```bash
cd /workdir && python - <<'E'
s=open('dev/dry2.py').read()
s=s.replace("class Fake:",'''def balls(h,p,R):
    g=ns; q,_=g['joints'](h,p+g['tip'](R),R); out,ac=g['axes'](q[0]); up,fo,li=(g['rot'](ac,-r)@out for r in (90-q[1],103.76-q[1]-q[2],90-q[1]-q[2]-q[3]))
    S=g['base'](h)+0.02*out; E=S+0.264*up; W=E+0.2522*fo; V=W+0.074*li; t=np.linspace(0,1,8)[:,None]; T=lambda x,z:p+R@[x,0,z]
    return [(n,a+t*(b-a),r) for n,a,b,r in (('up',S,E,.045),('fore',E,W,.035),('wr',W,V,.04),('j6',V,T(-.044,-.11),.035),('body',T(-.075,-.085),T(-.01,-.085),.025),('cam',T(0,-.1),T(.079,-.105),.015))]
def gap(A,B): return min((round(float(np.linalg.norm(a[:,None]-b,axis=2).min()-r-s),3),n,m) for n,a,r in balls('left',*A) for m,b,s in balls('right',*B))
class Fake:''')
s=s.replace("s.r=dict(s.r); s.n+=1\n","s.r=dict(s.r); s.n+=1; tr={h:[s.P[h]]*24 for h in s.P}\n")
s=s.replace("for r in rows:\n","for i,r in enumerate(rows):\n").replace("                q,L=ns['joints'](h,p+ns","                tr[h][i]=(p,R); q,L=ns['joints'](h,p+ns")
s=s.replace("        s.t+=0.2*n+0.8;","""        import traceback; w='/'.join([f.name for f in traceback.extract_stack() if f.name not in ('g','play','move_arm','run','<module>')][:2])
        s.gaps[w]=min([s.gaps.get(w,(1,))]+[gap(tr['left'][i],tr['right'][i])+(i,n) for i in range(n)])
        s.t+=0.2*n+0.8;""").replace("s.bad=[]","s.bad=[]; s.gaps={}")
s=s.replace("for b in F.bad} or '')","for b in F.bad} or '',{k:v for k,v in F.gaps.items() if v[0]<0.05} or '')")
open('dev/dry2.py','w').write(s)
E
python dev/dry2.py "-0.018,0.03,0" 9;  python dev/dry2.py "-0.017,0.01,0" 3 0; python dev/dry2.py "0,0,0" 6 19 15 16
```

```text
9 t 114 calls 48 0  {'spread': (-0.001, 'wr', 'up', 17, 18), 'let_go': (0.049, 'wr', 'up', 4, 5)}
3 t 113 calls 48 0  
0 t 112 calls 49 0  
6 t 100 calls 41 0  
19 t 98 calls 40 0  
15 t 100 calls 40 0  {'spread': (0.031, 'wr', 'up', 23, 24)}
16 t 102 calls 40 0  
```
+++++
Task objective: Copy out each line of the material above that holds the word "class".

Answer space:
s=s.replace("class Fake:",'''def balls(h,p,R):
class Fake:''')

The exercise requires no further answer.